1973 song by John Lennon

"Meat City" is a song written by John Lennon, released as the 12th and final track on his 1973 album Mind Games. The song is also the B-side of the single featuring the album's title track, and is included on the 2010 album, Gimme Some Truth.

==Lyrics & music==
Lennon began to write "Meat City" soon after he moved to New York City. The song began as a boogie entitled "Shoeshine" but by late 1971 it began to take its final form, albeit with improvised lyrics. A demo was made by Lennon on 10 September 1971, called "Just Give Me Some Rock 'n' Roll", while Lennon was recording the soundtrack to an unreleased film, Clock. By late 1972, Lennon had rewritten the lyrics and finished developing the melody.

Authors Ben Urish and Ken Bielen suggest that "Meat City" "has no deep meaning but demonstrates that Lennon could still fashion a perfectly fine rocker if he wanted." Ultimate Classic Rock critic Nick DeRiso suggested that the lyrics could be "decrying our slide into hedonism" or just reflecting Lennon's appreciation for Lewis Carroll. The first part of the song reflects Lennon's excitement over the vitality of New York, America, and rock 'n' roll, despite being repulsed by some of the city's madness. Music critic Johnny Rogan interprets some of the lyrics as a parody on jive talk as well as on American consumerism. As an example, he gives the lines:

Freak City
Chickensuckin mothertrucking Meat City shookdown USA
Pig Meat City

The second part of the song reflects Lennon's view of China, which to Lennon was "the next frontier" of rock 'n' roll, and possibly an opportunity to use rock music as a means of liberation, as Lennon discussed in a 1972 quote:

I shall go there. I will take the opportunity to try to see Mao. If he is ill or dead or refuses to see me, too bad. But if I go there I want to meet people who are doing something important. I want to take a rock band to China. That is really what I want to do. To play rock in China. They have yet to see that.

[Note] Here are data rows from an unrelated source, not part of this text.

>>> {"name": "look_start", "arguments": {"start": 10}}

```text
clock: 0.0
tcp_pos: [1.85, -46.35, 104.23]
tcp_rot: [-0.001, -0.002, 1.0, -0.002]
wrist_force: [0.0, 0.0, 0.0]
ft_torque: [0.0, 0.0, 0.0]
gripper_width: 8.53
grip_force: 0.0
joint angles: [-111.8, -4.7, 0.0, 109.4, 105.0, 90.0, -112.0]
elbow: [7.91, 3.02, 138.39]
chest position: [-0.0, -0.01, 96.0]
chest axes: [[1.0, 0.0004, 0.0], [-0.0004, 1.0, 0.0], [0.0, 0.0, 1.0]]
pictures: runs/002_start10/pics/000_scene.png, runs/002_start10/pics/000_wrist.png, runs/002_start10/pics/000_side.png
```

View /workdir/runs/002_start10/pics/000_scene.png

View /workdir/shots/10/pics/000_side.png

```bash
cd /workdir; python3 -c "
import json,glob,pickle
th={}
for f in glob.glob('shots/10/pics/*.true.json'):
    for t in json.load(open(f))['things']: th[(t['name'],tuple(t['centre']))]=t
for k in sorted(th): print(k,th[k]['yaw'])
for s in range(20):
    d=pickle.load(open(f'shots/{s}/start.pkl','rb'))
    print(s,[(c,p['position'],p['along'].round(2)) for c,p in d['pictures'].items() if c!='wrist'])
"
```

Lennon used some of the backward recording techniques from his Beatles days on the song. On the album version of the song, after the first refrain of "Just gotta get me some rock and roll" there is a "squeaky" vocal which when played backwards has been deciphered as "Fuck a pig". On the single version released in the US and UK, an alternative backwards message says to "check the album".

The song begins with Lennon yelling "Well!" in rockabilly style. However, the rockabilly style is not continued. Rather, the song is driven by a boogie riff described by authors Ben Urish and Ken Bielen as "aggressive" and "funky". Authors Chip Madinger and Mark Easter describe the song as "an absolute cacophony of sound", suggesting that this is a welcome contrast to the "mellow" tone of most of Mind Games.

Lennon developed the riff for his later instrumental "Beef Jerky" by toying with variations on the music of this song and "Tight A$".

==Critical reception==
According to rock journalist Paul du Noyer, "Meat City" is a "satisfying" complement to the single's A-side "Mind Games". Whereas "Mind Games" is "ethereal and contemplative", "Meat City" is "earthy and physical". Author John Blaney sees evidence of duality within "Meat City" itself. According to Blaney, "Meat City" shows Lennon excited and disturbed by the "abandonment of reason rock 'n' roll could elicit from its audience". Although Lennon tested the boundaries of convention, such as with sex and drugs, he was disturbed by "total abandonment to hedonism". Music critic Johnny Rogan calls the song "playfully acerbic and thankfully rocking". PopMatters describes the riff as one of Lennon's nastiest.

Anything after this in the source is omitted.